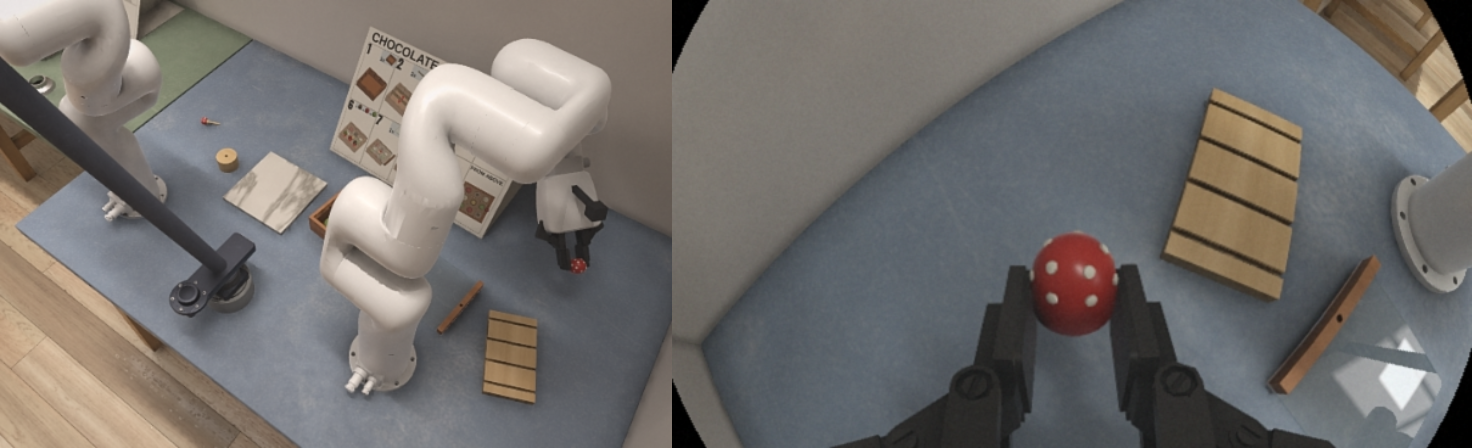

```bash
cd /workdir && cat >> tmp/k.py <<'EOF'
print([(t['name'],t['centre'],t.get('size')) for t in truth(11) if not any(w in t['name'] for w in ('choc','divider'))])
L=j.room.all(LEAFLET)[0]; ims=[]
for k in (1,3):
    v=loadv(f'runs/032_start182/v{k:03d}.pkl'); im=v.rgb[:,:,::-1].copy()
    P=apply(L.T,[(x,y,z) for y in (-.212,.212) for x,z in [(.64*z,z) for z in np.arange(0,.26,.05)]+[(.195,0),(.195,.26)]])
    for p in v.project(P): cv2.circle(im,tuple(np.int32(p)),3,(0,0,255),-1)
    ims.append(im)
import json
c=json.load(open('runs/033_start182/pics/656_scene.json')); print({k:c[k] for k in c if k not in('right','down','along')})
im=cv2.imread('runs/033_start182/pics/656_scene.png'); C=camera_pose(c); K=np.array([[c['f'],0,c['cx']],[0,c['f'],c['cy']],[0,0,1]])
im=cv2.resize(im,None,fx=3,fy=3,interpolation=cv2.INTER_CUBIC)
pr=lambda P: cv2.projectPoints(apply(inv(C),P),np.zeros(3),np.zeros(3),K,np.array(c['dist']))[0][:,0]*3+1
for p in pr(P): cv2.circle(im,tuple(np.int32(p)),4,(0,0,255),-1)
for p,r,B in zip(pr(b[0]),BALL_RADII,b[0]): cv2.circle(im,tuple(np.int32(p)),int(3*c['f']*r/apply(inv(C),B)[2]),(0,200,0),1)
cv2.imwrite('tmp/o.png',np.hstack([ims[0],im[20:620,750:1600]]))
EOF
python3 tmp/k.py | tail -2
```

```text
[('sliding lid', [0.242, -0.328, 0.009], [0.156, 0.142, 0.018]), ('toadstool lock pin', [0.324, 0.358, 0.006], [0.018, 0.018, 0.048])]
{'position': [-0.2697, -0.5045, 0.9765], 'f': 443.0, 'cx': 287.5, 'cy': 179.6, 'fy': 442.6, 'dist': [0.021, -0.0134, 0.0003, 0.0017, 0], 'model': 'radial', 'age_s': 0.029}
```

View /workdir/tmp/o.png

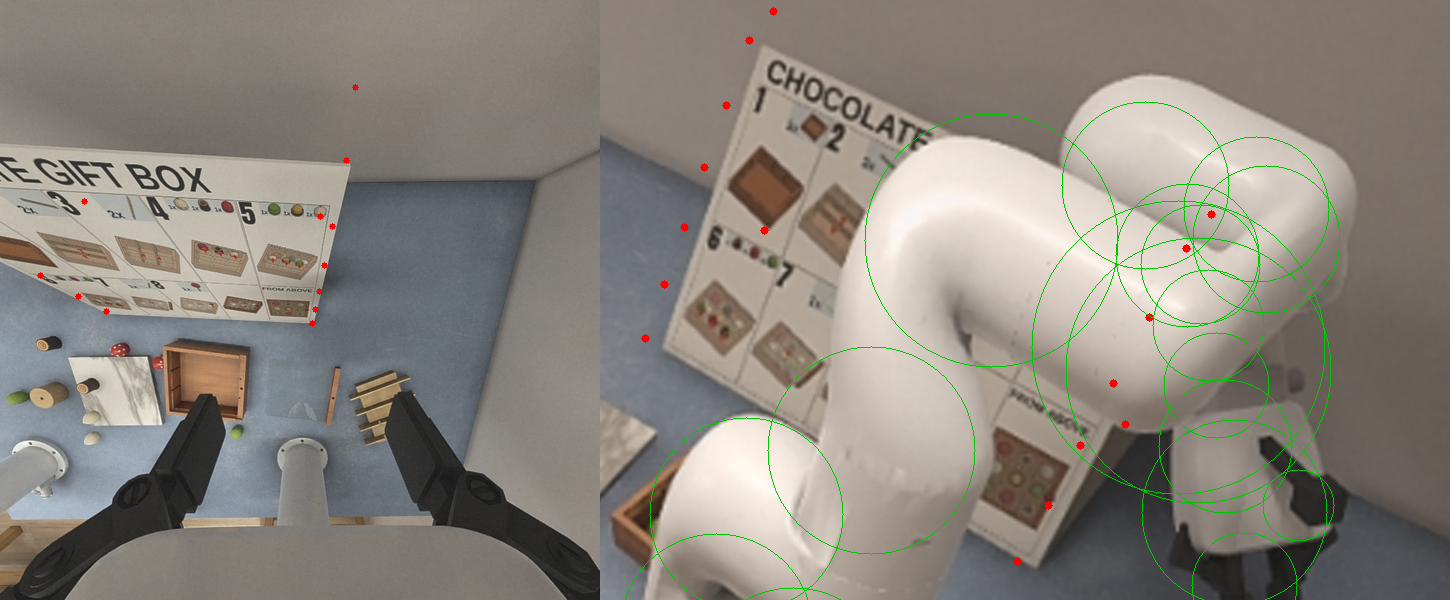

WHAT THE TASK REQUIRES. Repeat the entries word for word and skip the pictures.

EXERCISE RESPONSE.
```bash
cd /workdir && cat >> tmp/k.py <<'EOF'
print([(t['name'],t['centre'],t.get('size')) for t in truth(11) if not any(w in t['name'] for w in ('choc','divider'))])
L=j.room.all(LEAFLET)[0]; ims=[]
for k in (1,3):
    v=loadv(f'runs/032_start182/v{k:03d}.pkl'); im=v.rgb[:,:,::-1].copy()
    P=apply(L.T,[(x,y,z) for y in (-.212,.212) for x,z in [(.64*z,z) for z in np.arange(0,.26,.05)]+[(.195,0),(.195,.26)]])
    for p in v.project(P): cv2.circle(im,tuple(np.int32(p)),3,(0,0,255),-1)
    ims.append(im)
import json
c=json.load(open('runs/033_start182/pics/656_scene.json')); print({k:c[k] for k in c if k not in('right','down','along')})
im=cv2.imread('runs/033_start182/pics/656_scene.png'); C=camera_pose(c); K=np.array([[c['f'],0,c['cx']],[0,c['f'],c['cy']],[0,0,1]])
im=cv2.resize(im,None,fx=3,fy=3,interpolation=cv2.INTER_CUBIC)
pr=lambda P: cv2.projectPoints(apply(inv(C),P),np.zeros(3),np.zeros(3),K,np.array(c['dist']))[0][:,0]*3+1
for p in pr(P): cv2.circle(im,tuple(np.int32(p)),4,(0,0,255),-1)
for p,r,B in zip(pr(b[0]),BALL_RADII,b[0]): cv2.circle(im,tuple(np.int32(p)),int(3*c['f']*r/apply(inv(C),B)[2]),(0,200,0),1)
cv2.imwrite('tmp/o.png',np.hstack([ims[0],im[20:620,750:1600]]))
EOF
python3 tmp/k.py | tail -2
```

```text
[('sliding lid', [0.242, -0.328, 0.009], [0.156, 0.142, 0.018]), ('toadstool lock pin', [0.324, 0.358, 0.006], [0.018, 0.018, 0.048])]
{'position': [-0.2697, -0.5045, 0.9765], 'f': 443.0, 'cx': 287.5, 'cy': 179.6, 'fy': 442.6, 'dist': [0.021, -0.0134, 0.0003, 0.0017, 0], 'model': 'radial', 'age_s': 0.029}
```

View /workdir/tmp/o.png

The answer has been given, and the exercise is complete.